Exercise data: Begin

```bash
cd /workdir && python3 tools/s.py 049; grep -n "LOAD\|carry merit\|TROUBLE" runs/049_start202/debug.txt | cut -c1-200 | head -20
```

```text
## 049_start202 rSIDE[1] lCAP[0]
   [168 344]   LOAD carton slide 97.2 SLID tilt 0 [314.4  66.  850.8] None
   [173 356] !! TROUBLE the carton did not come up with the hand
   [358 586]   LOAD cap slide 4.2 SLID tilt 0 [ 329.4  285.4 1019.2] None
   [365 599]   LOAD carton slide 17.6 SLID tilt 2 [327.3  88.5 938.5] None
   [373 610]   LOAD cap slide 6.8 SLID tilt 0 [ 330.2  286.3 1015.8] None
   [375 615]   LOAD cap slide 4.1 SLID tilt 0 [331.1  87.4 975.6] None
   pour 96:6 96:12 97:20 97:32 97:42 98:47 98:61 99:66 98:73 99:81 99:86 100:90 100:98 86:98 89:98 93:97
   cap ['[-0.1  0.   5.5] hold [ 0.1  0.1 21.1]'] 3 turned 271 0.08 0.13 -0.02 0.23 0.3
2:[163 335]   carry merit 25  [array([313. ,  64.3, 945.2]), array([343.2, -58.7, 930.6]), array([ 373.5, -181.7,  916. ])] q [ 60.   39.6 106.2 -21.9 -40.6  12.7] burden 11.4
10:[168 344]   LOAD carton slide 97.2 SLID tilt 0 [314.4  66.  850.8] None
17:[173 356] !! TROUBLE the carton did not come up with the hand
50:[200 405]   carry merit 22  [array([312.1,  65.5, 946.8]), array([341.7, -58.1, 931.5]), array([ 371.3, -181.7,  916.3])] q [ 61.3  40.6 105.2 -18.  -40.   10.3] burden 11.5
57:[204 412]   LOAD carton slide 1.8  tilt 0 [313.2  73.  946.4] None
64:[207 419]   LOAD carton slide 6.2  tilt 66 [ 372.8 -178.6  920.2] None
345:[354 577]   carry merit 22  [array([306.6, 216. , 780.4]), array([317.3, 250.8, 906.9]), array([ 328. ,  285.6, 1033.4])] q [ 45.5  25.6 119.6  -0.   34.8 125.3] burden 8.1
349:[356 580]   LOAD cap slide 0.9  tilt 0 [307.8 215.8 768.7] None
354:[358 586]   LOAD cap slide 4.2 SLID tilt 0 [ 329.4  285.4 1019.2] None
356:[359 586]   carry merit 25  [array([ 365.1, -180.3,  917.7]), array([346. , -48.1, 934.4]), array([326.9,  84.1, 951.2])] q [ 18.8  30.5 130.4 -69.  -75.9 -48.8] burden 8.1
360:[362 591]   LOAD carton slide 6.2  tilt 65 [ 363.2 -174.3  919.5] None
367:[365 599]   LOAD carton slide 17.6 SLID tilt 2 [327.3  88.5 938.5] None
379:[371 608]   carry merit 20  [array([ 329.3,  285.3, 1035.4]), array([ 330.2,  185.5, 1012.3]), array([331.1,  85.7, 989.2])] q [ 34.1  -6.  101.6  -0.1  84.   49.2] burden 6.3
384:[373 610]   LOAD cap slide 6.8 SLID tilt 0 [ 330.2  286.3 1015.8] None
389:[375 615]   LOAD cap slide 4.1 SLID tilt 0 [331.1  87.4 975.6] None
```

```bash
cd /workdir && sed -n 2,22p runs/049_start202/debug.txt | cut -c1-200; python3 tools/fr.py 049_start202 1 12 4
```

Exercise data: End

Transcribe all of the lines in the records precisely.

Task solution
```bash
cd /workdir && python3 tools/s.py 049; grep -n "LOAD\|carry merit\|TROUBLE" runs/049_start202/debug.txt | cut -c1-200 | head -20
```

```text
## 049_start202 rSIDE[1] lCAP[0]
   [168 344]   LOAD carton slide 97.2 SLID tilt 0 [314.4  66.  850.8] None
   [173 356] !! TROUBLE the carton did not come up with the hand
   [358 586]   LOAD cap slide 4.2 SLID tilt 0 [ 329.4  285.4 1019.2] None
   [365 599]   LOAD carton slide 17.6 SLID tilt 2 [327.3  88.5 938.5] None
   [373 610]   LOAD cap slide 6.8 SLID tilt 0 [ 330.2  286.3 1015.8] None
   [375 615]   LOAD cap slide 4.1 SLID tilt 0 [331.1  87.4 975.6] None
   pour 96:6 96:12 97:20 97:32 97:42 98:47 98:61 99:66 98:73 99:81 99:86 100:90 100:98 86:98 89:98 93:97
   cap ['[-0.1  0.   5.5] hold [ 0.1  0.1 21.1]'] 3 turned 271 0.08 0.13 -0.02 0.23 0.3
2:[163 335]   carry merit 25  [array([313. ,  64.3, 945.2]), array([343.2, -58.7, 930.6]), array([ 373.5, -181.7,  916. ])] q [ 60.   39.6 106.2 -21.9 -40.6  12.7] burden 11.4
10:[168 344]   LOAD carton slide 97.2 SLID tilt 0 [314.4  66.  850.8] None
17:[173 356] !! TROUBLE the carton did not come up with the hand
50:[200 405]   carry merit 22  [array([312.1,  65.5, 946.8]), array([341.7, -58.1, 931.5]), array([ 371.3, -181.7,  916.3])] q [ 61.3  40.6 105.2 -18.  -40.   10.3] burden 11.5
57:[204 412]   LOAD carton slide 1.8  tilt 0 [313.2  73.  946.4] None
64:[207 419]   LOAD carton slide 6.2  tilt 66 [ 372.8 -178.6  920.2] None
345:[354 577]   carry merit 22  [array([306.6, 216. , 780.4]), array([317.3, 250.8, 906.9]), array([ 328. ,  285.6, 1033.4])] q [ 45.5  25.6 119.6  -0.   34.8 125.3] burden 8.1
349:[356 580]   LOAD cap slide 0.9  tilt 0 [307.8 215.8 768.7] None
354:[358 586]   LOAD cap slide 4.2 SLID tilt 0 [ 329.4  285.4 1019.2] None
356:[359 586]   carry merit 25  [array([ 365.1, -180.3,  917.7]), array([346. , -48.1, 934.4]), array([326.9,  84.1, 951.2])] q [ 18.8  30.5 130.4 -69.  -75.9 -48.8] burden 8.1
360:[362 591]   LOAD carton slide 6.2  tilt 65 [ 363.2 -174.3  919.5] None
367:[365 599]   LOAD carton slide 17.6 SLID tilt 2 [327.3  88.5 938.5] None
379:[371 608]   carry merit 20  [array([ 329.3,  285.3, 1035.4]), array([ 330.2,  185.5, 1012.3]), array([331.1,  85.7, 989.2])] q [ 34.1  -6.  101.6  -0.1  84.   49.2] burden 6.3
384:[373 610]   LOAD cap slide 6.8 SLID tilt 0 [ 330.2  286.3 1015.8] None
389:[375 615]   LOAD cap slide 4.1 SLID tilt 0 [331.1  87.4 975.6] None
```

```bash
cd /workdir && sed -n 2,22p runs/049_start202/debug.txt | cut -c1-200; python3 tools/fr.py 049_start202 1 12 4
```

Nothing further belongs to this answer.